The results illustrate that a technology’s plant-level generating costs can vary significantly from its value to the system. The importance of taking this into account is especially striking when considering variable renewables: solar PV units show a high correlation in the output of individual plants resulting, in the analysed scenarios, in a significant reduction of the generation value with increasing shares. Curtailment during hours of high production is an additional issue and may in practice reduce load factors and increase LCOE compared to reported values. This would be taken into account in the system analysis. By contrast, the output of wind plants is less correlated among individual units and thus its loss in value is less even as its share increases. At current levels of capacity, the impact of correlation is still limited in many markets, but it may rise if ambitious renewable targets are realised and relative shares increase. Technologies with high variable costs (such as high-flexibility open-cycle gas turbines), that produce only during a few hours with very high prices, provide on average a higher value (per unit of generation) to the system. Baseload plants, typically CCGTs (an exception is Europe, where they are mostly operating during hours with high residual load), coal and nuclear, that produce reliably over a high number of hours provide a value similar to the system average.

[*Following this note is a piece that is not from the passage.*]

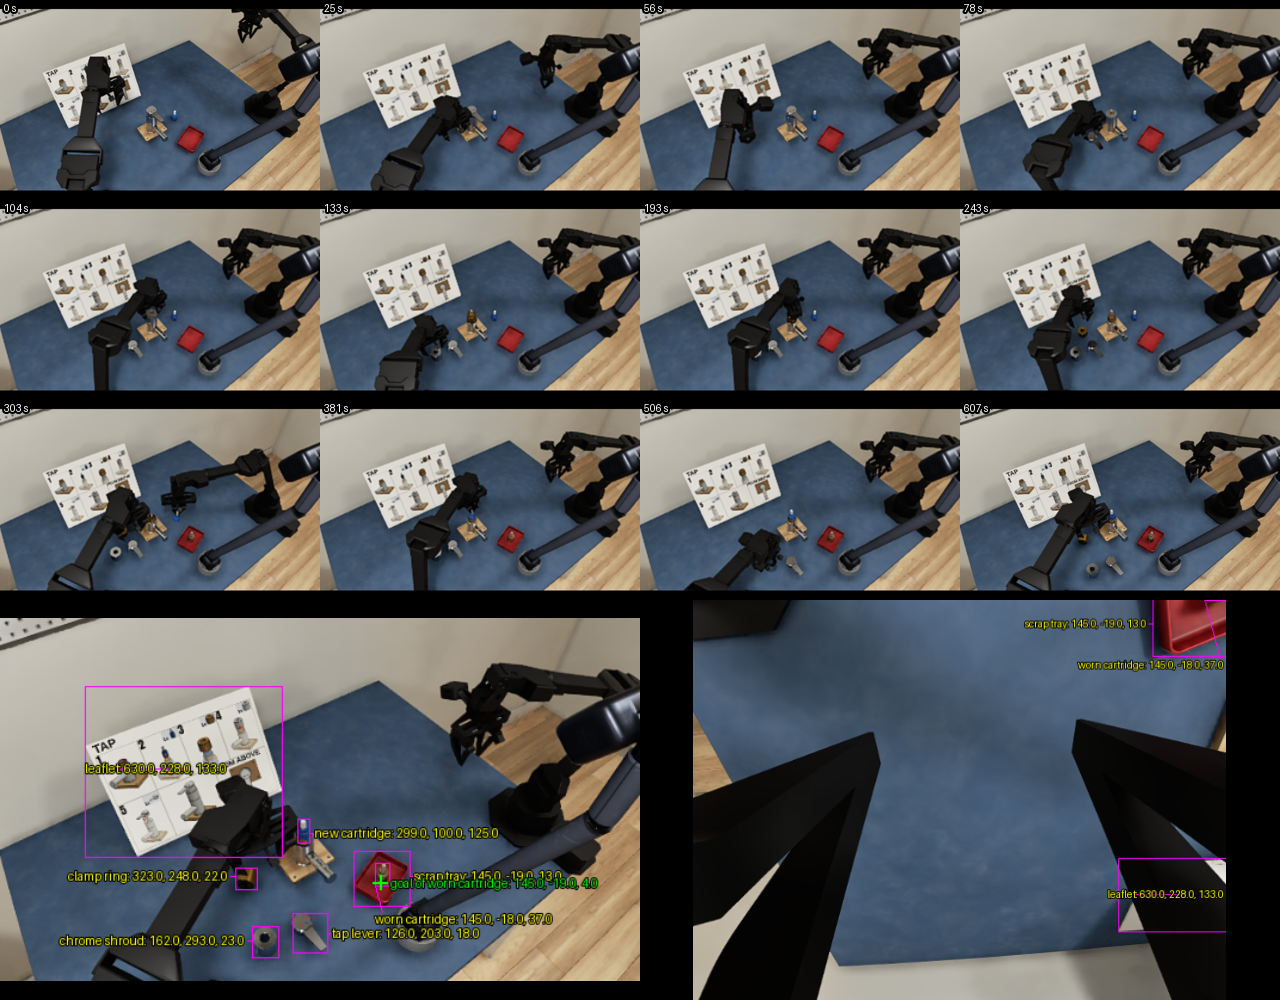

The results reported in Figure ES6 provide sample results of IEA’s VALCOE analysis for the European Union, China and the United States. While covering these large geographical regions, the model does not take into account grid bottlenecks or cross-border flows but instead assumes full integration across areas. Results thus potentially underestimate the flexibility constraints of future systems. The VALCOE measure provides an innovative approach to capture the complexities of system analysis in a single metric. Values depend not only on the overall share of variable renewables, but also on the costs of complementary resources such as energy storage or interconnections and the costs of competing technologies. Contrary to many other system analysis that simulate future system developments assuming long-run cost optimality, the scenario underlying the VALCOE calculations tries to replicate real-world systems. Future work will systematise and refine current results.
Assessing the system contribution of different generation technologies provides a more complete picture of their economic costs. However, in order to obtain a measure of their full costs to society, the impacts on human health (both through air pollution and through major accidents), the environment, employment, the availability of natural resources and the security of supply need to be included (see, for instance, NEA 2018).